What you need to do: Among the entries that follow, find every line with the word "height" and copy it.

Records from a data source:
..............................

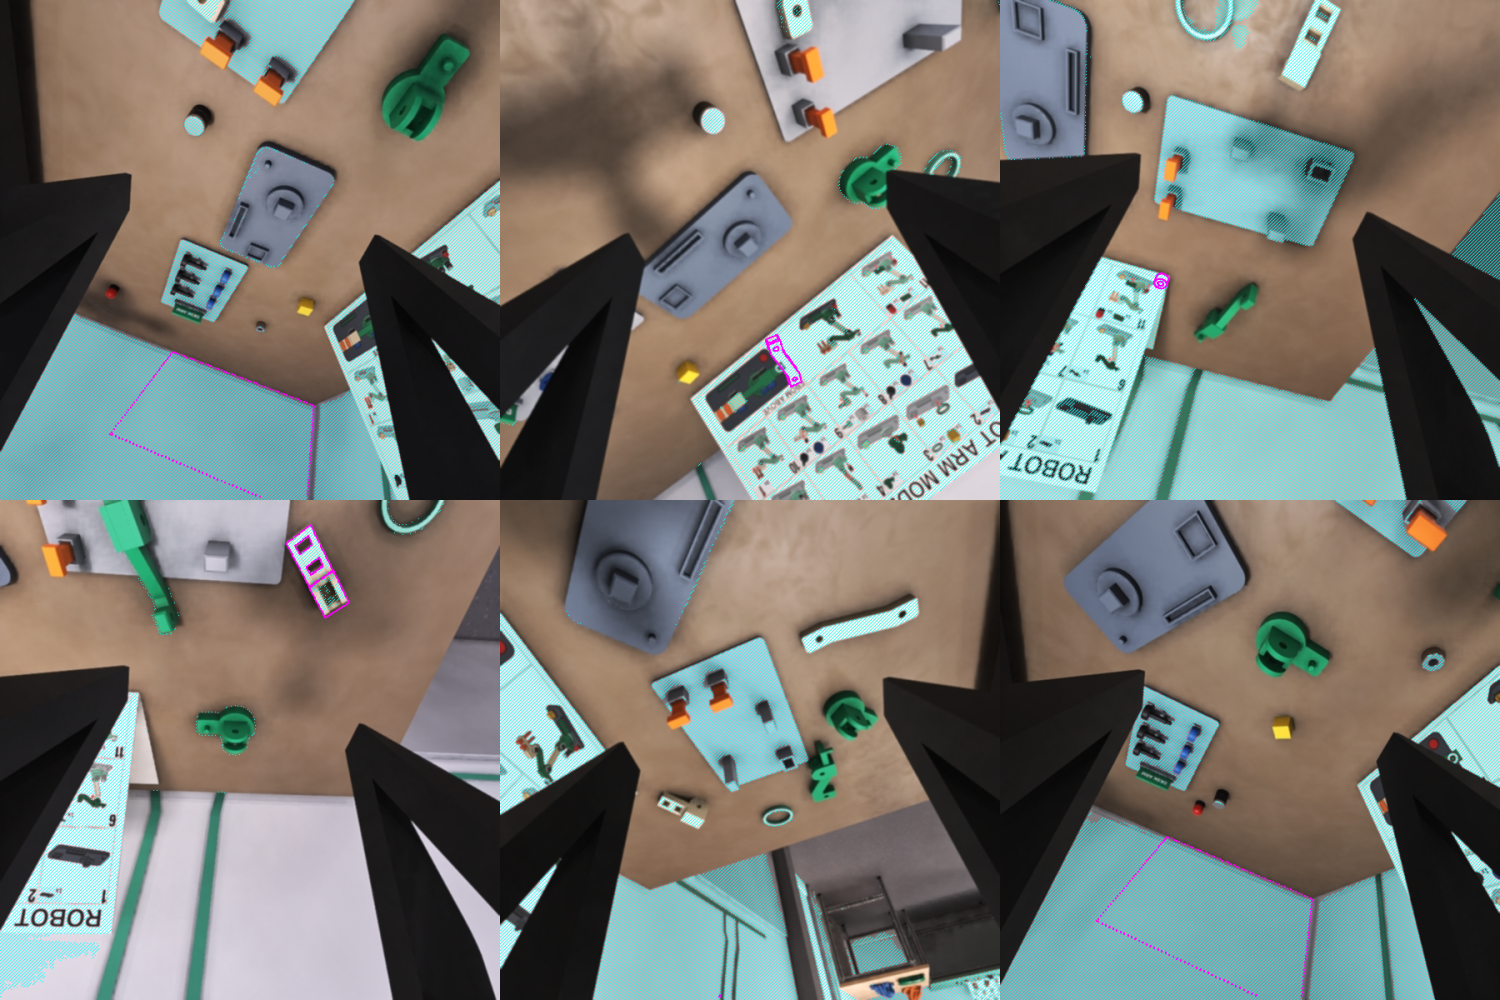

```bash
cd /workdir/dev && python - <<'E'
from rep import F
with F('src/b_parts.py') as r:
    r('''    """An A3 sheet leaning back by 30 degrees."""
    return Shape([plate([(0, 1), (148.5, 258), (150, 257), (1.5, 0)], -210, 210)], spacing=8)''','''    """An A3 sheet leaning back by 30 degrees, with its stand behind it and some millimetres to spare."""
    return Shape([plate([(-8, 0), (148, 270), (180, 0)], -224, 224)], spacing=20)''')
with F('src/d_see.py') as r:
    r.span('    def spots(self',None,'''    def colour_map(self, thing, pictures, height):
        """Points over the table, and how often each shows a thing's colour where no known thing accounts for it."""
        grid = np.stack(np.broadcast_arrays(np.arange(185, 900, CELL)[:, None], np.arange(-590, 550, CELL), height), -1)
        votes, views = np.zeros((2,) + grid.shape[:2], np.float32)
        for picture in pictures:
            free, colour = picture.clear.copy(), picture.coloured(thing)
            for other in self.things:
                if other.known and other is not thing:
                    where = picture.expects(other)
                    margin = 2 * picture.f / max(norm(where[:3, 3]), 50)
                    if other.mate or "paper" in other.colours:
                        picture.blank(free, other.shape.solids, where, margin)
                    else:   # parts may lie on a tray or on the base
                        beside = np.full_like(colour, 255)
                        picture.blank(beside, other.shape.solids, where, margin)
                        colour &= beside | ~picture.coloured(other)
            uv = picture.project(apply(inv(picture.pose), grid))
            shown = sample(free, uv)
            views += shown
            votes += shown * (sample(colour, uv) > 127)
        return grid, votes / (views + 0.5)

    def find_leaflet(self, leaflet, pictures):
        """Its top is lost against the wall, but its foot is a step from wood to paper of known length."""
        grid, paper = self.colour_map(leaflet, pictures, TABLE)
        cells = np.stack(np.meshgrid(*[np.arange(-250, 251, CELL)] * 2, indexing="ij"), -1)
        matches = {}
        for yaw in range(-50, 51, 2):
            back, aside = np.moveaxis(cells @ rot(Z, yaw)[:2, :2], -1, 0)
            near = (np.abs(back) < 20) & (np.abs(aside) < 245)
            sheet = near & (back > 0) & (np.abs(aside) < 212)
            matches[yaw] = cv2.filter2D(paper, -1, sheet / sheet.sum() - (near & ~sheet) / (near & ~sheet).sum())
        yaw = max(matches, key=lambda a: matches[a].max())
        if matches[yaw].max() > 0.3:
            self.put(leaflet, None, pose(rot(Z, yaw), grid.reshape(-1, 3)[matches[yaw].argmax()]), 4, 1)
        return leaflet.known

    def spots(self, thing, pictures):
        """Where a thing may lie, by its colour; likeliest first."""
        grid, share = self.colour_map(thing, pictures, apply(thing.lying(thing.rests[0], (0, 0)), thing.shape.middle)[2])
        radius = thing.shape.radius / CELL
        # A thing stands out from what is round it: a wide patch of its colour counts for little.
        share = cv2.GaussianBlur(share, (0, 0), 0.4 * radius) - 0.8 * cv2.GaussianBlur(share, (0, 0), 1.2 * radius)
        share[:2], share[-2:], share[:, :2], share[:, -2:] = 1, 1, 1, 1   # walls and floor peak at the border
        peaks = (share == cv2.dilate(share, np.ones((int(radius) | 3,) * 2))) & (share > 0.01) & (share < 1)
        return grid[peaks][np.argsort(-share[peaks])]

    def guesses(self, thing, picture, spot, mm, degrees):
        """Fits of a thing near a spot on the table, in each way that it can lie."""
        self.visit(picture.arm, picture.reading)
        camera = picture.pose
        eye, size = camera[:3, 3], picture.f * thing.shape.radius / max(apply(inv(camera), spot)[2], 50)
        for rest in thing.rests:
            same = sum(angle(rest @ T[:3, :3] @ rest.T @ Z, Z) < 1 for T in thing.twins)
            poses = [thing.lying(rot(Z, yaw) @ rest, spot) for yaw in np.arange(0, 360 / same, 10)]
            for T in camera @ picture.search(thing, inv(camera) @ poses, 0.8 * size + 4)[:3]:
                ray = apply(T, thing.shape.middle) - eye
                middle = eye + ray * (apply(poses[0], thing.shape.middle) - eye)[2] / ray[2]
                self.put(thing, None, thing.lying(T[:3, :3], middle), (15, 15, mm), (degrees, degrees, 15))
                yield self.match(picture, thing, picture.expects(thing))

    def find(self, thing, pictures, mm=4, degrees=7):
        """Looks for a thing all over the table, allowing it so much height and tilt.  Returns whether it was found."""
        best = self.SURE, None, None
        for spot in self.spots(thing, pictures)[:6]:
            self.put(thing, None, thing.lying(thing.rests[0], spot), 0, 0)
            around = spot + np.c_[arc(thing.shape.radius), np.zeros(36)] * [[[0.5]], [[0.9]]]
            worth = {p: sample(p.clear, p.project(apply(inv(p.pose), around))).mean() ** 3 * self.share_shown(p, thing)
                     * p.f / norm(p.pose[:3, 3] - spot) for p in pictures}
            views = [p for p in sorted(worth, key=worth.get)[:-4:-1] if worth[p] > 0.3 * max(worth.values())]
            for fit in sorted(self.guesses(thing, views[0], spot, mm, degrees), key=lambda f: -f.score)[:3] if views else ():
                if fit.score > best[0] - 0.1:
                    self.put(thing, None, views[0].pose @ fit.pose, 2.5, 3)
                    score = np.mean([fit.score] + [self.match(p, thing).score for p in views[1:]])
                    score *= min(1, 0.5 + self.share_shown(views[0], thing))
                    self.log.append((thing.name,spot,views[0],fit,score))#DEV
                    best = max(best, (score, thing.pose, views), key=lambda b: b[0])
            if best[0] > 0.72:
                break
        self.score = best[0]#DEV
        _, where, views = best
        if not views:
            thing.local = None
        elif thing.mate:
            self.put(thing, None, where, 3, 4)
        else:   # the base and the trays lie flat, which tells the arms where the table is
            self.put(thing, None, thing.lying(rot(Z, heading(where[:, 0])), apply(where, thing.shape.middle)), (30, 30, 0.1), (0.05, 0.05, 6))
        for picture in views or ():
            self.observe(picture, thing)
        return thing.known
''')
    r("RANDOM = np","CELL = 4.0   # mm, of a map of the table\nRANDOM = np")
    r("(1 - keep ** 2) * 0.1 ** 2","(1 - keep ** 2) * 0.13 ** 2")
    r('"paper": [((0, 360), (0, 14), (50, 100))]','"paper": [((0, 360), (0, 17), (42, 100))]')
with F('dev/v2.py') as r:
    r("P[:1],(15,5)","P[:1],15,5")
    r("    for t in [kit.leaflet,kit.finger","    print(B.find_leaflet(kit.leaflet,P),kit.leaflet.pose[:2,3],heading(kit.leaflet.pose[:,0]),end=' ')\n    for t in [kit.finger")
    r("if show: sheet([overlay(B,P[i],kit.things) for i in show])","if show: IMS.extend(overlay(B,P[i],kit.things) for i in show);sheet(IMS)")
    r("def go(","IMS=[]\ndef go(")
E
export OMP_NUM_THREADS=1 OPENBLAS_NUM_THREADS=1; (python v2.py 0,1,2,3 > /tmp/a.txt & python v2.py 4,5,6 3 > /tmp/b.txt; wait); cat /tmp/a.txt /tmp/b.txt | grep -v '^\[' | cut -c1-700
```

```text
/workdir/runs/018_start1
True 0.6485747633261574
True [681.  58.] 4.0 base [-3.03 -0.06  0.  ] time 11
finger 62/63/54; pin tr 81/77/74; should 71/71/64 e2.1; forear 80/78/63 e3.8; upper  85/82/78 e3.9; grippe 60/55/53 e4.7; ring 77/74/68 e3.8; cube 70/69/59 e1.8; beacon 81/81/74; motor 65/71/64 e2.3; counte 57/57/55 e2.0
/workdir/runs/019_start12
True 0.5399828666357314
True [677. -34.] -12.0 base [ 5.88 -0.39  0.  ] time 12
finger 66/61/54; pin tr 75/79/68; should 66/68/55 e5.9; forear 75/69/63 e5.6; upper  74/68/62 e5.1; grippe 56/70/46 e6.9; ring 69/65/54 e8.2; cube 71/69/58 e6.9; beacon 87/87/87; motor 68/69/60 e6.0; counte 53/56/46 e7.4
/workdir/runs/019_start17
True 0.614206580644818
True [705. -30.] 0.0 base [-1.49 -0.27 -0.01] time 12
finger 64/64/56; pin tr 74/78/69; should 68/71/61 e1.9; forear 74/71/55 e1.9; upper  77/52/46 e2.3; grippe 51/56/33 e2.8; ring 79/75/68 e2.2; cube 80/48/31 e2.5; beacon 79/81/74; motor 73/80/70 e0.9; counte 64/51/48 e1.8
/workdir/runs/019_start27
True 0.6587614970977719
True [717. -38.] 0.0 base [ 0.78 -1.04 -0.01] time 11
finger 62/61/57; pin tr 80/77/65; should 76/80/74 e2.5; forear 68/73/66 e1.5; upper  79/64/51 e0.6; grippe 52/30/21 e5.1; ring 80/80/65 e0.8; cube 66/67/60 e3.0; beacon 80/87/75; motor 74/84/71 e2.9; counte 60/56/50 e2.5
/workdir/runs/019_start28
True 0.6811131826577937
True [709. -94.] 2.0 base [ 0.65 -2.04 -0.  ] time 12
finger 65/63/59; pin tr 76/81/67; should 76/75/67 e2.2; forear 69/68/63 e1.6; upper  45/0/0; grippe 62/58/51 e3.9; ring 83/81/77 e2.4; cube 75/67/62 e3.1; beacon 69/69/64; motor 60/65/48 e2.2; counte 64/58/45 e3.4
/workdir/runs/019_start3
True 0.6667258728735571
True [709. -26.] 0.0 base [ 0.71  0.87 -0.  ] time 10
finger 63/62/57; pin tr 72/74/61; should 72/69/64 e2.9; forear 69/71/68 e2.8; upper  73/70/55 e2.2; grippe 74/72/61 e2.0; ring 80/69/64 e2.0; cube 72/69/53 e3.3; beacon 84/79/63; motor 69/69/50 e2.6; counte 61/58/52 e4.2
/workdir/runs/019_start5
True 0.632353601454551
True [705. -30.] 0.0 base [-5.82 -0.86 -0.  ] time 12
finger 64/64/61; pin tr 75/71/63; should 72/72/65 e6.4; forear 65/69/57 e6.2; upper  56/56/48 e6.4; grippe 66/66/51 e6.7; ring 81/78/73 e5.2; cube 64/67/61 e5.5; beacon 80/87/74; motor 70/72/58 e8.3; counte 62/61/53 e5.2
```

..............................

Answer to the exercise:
    r.span('    def spots(self',None,'''    def colour_map(self, thing, pictures, height):
        grid = np.stack(np.broadcast_arrays(np.arange(185, 900, CELL)[:, None], np.arange(-590, 550, CELL), height), -1)
        """Looks for a thing all over the table, allowing it so much height and tilt.  Returns whether it was found."""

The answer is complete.